Maître du fer oxydé, le sculpteur vaudois met en scène son travail sur la matière et le mouvement à l’Espace Arlaud,
à Lausanne, ainsi que dans un beau livre rétrospectif.
Il est peu courant que, dans une exposition, les visiteurs soient encouragés à toucher les œuvres, voire à les étreindre. Quitte à provoquer un vacarme d’enfer dans le musée, en l’occurrence l’Espace Arlaud, sur la place de la Riponne, à Lausanne. Les sculptures d’Etienne Krähenbühl sont ainsi: toujours prêtes à partager leur texture, leur mouvement, leur sonorité, leur idée avec les personnes qui passent dans leurs parages. C’est un art descendu de son piédestal, fraternel, joueur, à hauteur d’homme. Pas étonnant que l’artiste vaudois ait reçu autant de commandes publiques: c’est dans cet espace ouvert que sa sculpture de fer s’épanouit le mieux.
Mais il vaut la peine de visiter la vaste exposition de l’Espace Arlaud, organisée à l’occasion des 60 ans d’Etienne Krähenbühl (dont le nom de famille, avec ses trémas et ses consonnes verticales, évoque lui-même une sculpture). Elle a été organisée par l’artiste et ses amis: le Musée cantonal des beaux-arts ou le Musée Jenisch de Vevey, ville d’origine de l’artiste, n’en ont pas voulu. A beaucoup travailler pour l’«officiliaté», perd-on de son intérêt pour les institutions muséales? Pourtant, ni le talent ni la profondeur ne manquent à cette œuvre aussi imposante qu’agile. Sur ses quatre étages, l’exposition évite la présentation convenue de la rétrospective, se concentrant sur des pièces façonnées dès les années 2000. A l’exception d’un fauteuil métallique de 1968, l’époque des débuts dans le travail du fer, histoire de suggérer que cette passion-là remonte loin dans le temps.
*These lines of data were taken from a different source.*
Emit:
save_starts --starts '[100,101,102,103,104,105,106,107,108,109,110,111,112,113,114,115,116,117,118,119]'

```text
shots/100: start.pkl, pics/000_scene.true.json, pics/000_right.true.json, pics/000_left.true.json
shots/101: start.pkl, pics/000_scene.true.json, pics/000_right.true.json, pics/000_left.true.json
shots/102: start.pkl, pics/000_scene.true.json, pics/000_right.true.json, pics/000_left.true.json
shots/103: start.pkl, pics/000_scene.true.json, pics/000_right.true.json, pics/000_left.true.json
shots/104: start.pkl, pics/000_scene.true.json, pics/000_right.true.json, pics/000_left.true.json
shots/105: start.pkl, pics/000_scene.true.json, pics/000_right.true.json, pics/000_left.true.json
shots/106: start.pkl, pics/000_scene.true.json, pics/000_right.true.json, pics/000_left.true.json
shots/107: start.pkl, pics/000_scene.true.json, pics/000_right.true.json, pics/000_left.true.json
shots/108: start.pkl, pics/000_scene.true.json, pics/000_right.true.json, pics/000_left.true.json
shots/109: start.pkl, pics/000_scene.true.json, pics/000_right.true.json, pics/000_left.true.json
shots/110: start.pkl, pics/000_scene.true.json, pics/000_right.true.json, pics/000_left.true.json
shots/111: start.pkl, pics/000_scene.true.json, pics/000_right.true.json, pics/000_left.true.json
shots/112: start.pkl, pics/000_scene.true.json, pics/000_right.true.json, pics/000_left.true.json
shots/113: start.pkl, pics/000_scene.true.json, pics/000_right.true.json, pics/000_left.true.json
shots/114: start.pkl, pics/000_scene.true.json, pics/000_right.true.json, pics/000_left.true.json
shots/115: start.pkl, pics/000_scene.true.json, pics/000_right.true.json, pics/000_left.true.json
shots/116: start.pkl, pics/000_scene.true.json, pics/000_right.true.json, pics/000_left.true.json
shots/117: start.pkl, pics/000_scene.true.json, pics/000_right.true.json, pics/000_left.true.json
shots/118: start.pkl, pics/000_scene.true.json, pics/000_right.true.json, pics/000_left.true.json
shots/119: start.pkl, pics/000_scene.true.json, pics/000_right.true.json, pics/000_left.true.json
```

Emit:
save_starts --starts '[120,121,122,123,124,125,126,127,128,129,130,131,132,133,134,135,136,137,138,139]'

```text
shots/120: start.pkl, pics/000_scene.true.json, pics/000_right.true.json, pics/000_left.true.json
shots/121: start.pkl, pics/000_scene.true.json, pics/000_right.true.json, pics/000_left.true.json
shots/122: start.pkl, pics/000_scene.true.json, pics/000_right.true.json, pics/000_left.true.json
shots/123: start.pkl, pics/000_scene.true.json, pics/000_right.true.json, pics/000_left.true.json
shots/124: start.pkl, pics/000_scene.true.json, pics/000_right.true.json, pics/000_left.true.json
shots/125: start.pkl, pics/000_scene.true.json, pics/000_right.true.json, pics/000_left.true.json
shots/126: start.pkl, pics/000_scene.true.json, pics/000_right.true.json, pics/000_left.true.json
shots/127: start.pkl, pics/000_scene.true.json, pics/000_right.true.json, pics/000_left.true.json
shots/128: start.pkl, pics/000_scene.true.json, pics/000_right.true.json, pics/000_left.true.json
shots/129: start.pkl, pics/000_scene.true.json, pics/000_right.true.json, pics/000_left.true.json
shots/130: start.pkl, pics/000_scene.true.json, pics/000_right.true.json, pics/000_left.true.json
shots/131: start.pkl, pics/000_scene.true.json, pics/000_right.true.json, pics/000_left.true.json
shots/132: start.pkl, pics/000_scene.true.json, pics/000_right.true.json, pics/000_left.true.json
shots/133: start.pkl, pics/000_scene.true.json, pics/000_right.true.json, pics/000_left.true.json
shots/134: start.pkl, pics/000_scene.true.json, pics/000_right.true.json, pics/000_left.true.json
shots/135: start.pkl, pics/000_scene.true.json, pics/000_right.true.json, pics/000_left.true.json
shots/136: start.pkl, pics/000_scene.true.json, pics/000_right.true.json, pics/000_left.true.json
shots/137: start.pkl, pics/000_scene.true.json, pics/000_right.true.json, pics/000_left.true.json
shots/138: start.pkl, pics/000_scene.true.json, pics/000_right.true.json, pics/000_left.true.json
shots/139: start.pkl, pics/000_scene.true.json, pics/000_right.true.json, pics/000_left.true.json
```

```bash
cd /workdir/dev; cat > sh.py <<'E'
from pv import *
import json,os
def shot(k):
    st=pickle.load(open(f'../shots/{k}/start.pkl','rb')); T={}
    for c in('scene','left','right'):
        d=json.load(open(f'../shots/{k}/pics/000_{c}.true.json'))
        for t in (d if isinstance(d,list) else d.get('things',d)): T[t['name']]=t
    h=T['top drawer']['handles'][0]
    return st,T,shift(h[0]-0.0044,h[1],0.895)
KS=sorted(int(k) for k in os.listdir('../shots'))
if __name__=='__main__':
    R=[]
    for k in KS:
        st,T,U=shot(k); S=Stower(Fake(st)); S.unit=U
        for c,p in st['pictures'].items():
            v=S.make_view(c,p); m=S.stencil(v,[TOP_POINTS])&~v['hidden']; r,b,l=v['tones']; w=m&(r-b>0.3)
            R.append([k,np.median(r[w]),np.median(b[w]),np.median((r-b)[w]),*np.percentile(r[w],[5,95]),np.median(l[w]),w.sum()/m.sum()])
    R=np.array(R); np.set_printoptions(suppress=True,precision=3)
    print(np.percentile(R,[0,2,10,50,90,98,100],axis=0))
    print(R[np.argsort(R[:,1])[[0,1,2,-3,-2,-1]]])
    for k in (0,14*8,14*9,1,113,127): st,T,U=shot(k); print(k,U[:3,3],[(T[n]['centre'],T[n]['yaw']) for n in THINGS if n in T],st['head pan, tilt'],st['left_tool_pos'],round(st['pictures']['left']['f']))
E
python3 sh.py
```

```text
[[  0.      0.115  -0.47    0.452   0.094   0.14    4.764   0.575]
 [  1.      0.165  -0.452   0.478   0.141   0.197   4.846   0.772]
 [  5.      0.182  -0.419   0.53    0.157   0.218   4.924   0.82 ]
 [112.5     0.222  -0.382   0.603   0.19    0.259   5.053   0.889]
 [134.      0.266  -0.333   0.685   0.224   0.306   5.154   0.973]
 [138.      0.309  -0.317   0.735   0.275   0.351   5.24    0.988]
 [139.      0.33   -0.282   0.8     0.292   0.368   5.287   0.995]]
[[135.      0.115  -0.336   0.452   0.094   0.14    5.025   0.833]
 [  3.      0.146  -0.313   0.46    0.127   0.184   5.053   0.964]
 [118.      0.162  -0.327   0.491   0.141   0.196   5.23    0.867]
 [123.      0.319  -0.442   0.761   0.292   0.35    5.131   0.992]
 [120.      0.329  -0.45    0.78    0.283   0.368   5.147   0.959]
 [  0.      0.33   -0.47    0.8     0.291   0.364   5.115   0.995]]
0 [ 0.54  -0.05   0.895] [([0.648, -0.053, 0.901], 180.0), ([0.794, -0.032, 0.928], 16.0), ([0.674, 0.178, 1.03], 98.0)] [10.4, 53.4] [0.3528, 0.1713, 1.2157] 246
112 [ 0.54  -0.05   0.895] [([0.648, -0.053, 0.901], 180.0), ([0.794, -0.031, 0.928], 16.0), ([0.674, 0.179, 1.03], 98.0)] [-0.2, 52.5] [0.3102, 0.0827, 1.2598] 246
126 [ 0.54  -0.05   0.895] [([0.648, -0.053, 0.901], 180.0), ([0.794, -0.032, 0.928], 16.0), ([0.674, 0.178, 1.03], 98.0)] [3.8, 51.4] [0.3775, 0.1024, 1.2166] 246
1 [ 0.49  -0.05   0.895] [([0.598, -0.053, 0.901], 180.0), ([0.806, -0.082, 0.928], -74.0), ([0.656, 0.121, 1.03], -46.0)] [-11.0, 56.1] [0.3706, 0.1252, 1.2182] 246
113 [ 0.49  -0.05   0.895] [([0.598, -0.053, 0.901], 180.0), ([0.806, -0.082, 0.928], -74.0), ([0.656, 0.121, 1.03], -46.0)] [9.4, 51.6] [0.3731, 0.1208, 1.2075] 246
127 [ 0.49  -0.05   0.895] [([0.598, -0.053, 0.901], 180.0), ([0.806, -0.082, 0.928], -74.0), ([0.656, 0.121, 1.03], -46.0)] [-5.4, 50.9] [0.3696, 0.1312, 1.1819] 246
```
Des origines à l’oubli. C’est bien Chronos, le dieu qui mange ses propres enfants, qui est la grande affaire d’Etienne Krähenbühl. Son exposition-anniversaire part (tout en bas) des origines pour aboutir (tout en haut) à l’oubli, passant des teintes chaudes du fer oxydé aux reflets bleutés de la stase et de la disparition. Les pièces, bien choisies, pas trop nombreuses, rejouent le cycle de la création. Elles prennent leur élan de la conflagration originelle – deux œuvres monumentales ont pour titre Bing-Bang – pour aboutir à des estampes qui portent l’empreinte de ce qui était mais n’est plus. Le temps se matérialise aussi dans les mouvements ondulatoires, l’entrechoquement sonore des pièces de métal, l’eau qui circule dans les sculptures, les flammes qui courent le long de filaments semblables à des neurones. Les quatre éléments primordiaux, surtout le feu cher à Héraclite, sont convoqués dans cette démarche artistique ambitieuse.
Etienne Krähenbühl propose également un livre qui, lui, revient sur son parcours, partant du plus récent pour aboutir au plus ancien, telle une fouille archéologique. L’ouvrage détaille notamment ses expériences avec la supraconductivité et les métaux à mémoire de forme, toujours avec le fer pour donner une forme à une pensée.
«Incandescence», Lausanne, Espace Arlaud.
Du 22 novembre 2013 au 23 février 2014.
«Temps suspendu», d’Etienne Krähenbühl.
Ed. Till Schaap/Genoud.
Étienne Krähenbühl
Né en 1953 à Vevey, l’artiste passe deux ans aux Beaux-Arts de Lausanne avant de prendre la tangente (à Barcelone et à Paris), et de se passionner pour les traces du temps dans la matière, surtout le métal. Ses œuvres ont trouvé place partout en Europe et aux Etats-Unis.